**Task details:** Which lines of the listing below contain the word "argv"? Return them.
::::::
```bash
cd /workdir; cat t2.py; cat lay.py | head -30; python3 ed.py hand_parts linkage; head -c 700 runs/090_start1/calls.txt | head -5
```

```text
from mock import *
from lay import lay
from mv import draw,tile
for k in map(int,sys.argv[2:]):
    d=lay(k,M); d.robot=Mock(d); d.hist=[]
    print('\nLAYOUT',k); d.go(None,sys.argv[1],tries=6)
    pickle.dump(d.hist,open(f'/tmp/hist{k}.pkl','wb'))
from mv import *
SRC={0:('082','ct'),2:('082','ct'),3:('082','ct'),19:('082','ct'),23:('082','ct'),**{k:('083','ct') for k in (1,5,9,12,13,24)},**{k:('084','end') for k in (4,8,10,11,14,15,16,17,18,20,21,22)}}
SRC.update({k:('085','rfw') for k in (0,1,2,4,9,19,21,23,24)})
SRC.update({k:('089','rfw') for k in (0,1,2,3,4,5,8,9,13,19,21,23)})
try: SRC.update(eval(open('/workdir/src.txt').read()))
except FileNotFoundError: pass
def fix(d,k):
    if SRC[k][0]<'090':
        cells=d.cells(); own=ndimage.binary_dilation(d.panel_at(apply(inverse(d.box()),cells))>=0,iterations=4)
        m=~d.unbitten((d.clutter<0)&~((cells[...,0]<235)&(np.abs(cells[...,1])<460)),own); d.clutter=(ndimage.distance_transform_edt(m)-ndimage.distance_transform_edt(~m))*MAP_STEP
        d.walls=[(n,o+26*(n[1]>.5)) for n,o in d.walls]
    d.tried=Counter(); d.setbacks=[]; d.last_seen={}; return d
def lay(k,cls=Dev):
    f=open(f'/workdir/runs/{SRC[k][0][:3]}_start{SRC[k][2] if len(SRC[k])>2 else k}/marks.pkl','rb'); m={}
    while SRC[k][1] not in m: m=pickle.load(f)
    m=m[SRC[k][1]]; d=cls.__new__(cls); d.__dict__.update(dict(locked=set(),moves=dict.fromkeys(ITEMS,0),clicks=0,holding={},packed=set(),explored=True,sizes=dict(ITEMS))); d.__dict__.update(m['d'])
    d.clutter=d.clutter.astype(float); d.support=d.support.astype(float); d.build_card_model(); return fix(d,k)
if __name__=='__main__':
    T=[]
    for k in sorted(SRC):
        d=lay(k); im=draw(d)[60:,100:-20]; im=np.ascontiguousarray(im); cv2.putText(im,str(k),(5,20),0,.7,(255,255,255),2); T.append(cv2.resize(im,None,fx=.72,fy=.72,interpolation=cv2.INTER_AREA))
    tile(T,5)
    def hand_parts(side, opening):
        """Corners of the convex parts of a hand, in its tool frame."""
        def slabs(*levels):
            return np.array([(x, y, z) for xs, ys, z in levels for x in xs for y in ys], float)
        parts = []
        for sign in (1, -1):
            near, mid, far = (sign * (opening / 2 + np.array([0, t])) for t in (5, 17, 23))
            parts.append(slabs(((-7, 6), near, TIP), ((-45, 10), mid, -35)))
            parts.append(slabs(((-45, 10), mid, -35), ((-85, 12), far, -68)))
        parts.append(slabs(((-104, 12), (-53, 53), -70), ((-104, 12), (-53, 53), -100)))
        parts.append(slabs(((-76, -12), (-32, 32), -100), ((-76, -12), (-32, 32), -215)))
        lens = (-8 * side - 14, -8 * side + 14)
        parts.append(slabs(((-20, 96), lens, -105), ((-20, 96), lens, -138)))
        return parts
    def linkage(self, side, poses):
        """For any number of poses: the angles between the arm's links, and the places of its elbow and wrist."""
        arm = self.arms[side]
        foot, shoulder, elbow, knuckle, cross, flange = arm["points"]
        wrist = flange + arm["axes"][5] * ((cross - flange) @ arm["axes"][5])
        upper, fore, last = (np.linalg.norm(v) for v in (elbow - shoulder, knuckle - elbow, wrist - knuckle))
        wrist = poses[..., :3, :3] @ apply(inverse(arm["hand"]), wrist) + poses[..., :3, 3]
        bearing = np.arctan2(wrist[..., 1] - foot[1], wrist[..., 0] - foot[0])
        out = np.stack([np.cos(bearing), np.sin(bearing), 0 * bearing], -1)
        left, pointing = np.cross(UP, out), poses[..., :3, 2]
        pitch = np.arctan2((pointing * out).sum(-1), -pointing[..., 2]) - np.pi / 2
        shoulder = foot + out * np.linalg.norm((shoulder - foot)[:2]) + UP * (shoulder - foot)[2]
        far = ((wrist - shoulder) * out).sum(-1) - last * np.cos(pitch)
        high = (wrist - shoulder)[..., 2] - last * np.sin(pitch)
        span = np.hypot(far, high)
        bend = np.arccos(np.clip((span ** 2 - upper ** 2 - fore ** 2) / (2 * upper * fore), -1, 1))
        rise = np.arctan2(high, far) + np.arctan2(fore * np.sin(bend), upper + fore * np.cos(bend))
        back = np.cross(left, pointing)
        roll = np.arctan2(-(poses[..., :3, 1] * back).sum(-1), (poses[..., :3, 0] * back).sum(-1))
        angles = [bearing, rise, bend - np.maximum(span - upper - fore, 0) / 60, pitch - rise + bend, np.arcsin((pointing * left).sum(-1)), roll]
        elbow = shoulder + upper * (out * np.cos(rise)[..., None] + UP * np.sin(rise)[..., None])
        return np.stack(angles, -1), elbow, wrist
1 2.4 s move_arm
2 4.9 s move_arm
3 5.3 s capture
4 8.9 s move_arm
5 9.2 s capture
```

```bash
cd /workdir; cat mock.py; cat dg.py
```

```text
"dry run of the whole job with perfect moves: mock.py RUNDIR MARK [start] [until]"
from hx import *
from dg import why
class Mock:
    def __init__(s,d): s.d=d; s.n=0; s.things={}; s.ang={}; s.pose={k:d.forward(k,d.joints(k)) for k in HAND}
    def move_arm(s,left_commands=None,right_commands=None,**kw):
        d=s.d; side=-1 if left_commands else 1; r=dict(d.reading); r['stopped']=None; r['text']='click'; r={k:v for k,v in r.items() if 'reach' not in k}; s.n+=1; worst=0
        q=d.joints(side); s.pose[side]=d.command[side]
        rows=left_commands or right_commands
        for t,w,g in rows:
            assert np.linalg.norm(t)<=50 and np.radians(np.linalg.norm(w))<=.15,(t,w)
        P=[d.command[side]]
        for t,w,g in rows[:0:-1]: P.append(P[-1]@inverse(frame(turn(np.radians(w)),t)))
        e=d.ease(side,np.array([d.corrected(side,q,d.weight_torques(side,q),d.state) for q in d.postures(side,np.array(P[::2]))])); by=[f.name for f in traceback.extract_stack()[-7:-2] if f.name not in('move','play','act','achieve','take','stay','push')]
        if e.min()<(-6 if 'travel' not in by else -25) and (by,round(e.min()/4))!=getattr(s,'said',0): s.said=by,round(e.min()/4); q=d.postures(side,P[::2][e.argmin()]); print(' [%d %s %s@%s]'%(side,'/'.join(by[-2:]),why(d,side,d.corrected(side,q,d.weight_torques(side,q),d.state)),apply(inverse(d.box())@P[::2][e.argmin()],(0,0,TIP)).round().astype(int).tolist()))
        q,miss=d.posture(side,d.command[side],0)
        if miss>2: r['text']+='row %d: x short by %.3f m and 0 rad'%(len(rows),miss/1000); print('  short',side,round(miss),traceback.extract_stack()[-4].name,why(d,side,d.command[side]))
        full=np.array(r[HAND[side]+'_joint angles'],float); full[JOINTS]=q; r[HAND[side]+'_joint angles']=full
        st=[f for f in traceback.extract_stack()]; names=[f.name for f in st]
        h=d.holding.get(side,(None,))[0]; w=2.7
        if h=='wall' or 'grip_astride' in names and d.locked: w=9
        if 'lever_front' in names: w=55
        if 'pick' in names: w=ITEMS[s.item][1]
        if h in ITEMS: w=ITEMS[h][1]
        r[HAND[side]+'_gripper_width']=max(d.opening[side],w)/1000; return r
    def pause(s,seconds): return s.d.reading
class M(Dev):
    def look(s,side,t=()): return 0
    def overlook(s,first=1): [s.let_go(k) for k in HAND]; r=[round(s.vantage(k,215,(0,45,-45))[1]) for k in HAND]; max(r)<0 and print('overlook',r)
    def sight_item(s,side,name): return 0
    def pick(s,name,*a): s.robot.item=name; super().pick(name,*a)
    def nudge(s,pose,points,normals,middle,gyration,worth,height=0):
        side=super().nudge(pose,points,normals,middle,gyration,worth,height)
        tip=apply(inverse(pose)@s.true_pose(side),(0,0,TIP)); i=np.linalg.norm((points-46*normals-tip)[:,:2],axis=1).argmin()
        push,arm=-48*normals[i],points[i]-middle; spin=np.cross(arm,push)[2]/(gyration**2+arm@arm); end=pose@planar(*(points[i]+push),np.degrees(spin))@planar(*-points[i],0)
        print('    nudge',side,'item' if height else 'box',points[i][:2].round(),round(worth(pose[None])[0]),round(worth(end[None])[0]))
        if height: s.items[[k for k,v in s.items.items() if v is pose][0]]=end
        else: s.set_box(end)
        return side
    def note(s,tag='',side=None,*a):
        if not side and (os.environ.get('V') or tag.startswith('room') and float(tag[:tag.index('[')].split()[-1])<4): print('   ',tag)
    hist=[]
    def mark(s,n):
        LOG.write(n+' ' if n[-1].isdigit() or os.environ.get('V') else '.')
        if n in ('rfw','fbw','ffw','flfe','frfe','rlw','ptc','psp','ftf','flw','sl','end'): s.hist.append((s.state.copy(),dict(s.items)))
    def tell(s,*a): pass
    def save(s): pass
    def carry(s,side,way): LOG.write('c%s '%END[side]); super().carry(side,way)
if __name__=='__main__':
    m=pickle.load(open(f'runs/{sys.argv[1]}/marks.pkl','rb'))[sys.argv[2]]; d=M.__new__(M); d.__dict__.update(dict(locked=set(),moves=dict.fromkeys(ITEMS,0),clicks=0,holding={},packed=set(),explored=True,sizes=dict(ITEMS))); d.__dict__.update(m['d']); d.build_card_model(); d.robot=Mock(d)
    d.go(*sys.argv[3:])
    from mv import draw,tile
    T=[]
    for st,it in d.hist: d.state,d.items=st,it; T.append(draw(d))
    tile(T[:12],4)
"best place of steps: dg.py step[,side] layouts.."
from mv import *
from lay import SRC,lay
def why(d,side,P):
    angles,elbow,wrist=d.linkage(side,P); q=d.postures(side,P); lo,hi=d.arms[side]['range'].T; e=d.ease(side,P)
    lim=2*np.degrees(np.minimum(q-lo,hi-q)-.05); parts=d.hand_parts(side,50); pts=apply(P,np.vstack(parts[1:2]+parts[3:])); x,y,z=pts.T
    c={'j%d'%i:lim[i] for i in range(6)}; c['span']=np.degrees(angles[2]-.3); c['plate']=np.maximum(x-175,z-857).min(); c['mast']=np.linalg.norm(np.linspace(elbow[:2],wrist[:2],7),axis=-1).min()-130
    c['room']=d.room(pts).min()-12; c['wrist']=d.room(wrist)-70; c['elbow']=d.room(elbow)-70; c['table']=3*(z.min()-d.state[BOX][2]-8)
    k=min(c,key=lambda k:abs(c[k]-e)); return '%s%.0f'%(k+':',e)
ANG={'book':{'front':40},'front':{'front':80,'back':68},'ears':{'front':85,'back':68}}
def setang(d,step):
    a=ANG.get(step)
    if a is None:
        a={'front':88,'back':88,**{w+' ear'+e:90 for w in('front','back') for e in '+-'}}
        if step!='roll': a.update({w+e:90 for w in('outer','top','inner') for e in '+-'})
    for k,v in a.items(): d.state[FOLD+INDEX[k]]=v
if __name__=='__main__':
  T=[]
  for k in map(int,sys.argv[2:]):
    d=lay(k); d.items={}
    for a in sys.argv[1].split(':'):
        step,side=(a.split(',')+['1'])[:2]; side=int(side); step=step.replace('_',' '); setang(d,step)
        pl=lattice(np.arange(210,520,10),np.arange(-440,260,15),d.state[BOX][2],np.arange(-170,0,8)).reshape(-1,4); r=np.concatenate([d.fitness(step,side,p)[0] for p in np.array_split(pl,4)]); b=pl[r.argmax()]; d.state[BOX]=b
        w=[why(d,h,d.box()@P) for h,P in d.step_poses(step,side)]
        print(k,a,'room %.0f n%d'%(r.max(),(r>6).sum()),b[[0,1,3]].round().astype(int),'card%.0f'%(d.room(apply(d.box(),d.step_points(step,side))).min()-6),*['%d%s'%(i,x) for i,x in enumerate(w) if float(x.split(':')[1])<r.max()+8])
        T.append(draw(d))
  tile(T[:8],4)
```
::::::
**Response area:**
for k in map(int,sys.argv[2:]):
    print('\nLAYOUT',k); d.go(None,sys.argv[1],tries=6)
    m=pickle.load(open(f'runs/{sys.argv[1]}/marks.pkl','rb'))[sys.argv[2]]; d=M.__new__(M); d.__dict__.update(dict(locked=set(),moves=dict.fromkeys(ITEMS,0),clicks=0,holding={},packed=set(),explored=True,sizes=dict(ITEMS))); d.__dict__.update(m['d']); d.build_card_model(); d.robot=Mock(d)
    d.go(*sys.argv[3:])
  for k in map(int,sys.argv[2:]):
    for a in sys.argv[1].split(':'):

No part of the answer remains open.